Quick Blueberry Jam

This jam gains its thickness from chia seeds, which, when combined with a liquid, form a gel-like texture, replacing the need for pectin, an ingredient typically used in making jam. Plus, you get the added benefit of all the nutrients and fiber from the chia seeds.
Makes approximately 1½ cups.


  • 2 cups fresh blueberries
  • cup sugar or to taste (see cook’s note)
  • Zest and juice from 1 lemon
  • 2 tablespoons chia seeds
  • 2 teaspoons vanilla extract
  • Pinch kosher salt


  • In a medium saucepan, add blueberries, sugar, and lemon zest and juice.
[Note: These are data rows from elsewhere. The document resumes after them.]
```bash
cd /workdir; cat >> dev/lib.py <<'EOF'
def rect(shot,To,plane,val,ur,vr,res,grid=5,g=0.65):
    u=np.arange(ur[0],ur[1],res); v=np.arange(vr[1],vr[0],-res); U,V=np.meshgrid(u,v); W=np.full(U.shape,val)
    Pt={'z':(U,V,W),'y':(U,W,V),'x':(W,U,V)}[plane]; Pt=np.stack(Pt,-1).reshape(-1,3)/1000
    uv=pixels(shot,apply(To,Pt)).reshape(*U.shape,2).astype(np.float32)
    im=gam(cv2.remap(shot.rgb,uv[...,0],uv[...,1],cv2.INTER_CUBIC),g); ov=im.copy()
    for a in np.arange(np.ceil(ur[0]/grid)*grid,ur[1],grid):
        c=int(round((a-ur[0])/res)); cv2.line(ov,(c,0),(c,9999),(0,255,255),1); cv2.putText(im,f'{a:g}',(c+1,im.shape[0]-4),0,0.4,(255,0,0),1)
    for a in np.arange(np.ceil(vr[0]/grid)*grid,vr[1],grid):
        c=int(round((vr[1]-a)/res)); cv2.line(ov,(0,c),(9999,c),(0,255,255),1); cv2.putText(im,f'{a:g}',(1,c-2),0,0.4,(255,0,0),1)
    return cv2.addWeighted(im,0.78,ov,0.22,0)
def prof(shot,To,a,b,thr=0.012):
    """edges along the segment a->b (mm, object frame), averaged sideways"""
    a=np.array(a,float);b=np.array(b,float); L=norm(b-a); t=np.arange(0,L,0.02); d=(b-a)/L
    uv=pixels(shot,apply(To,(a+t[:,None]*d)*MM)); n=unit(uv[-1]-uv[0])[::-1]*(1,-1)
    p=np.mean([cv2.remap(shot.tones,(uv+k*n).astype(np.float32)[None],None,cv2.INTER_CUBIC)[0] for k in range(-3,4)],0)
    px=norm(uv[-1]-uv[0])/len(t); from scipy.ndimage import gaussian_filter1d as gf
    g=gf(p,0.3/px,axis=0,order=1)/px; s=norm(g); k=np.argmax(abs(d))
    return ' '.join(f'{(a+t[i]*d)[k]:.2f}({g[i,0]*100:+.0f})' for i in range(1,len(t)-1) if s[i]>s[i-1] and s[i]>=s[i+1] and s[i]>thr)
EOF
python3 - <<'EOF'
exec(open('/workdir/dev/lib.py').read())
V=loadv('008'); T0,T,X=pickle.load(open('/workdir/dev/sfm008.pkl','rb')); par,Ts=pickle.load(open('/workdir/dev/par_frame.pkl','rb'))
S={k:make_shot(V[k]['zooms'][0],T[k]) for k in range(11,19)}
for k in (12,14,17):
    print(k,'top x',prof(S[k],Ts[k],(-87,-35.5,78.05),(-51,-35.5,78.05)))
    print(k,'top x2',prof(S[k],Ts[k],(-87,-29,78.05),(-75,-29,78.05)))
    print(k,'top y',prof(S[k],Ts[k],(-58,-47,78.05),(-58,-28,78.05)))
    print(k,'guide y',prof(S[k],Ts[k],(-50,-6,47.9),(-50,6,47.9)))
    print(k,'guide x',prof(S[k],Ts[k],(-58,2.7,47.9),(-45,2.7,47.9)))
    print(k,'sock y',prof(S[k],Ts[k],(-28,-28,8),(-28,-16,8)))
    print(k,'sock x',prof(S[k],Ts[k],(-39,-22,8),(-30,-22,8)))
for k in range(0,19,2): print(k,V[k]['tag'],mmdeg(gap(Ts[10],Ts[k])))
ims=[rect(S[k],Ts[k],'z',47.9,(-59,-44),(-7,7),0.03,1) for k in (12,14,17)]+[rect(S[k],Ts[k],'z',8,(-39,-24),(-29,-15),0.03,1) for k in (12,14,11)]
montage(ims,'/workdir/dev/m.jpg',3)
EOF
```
Cook over medium-high heat, stirring, until some liquid releases. Reduce heat to low and add chia seeds, vanilla, and salt and simmer for 10 to 15 minutes, stirring occasionally, until mixture has thickened and reduced slightly (as you stir, smash blueberries against side of saucepan with back of a spatula as they cook to help beak them down). Taste and adjust as desired. Remove from heat and allow to cool completely.
  • Once cooled, either transfer mixture to a food processor and pulse until smooth or refrigerate in an airtight container for up to 2 weeks.


Cook’s note: This jam is not overly sweet so if you prefer yours a bit sweeter, use ½ cup of sugar instead.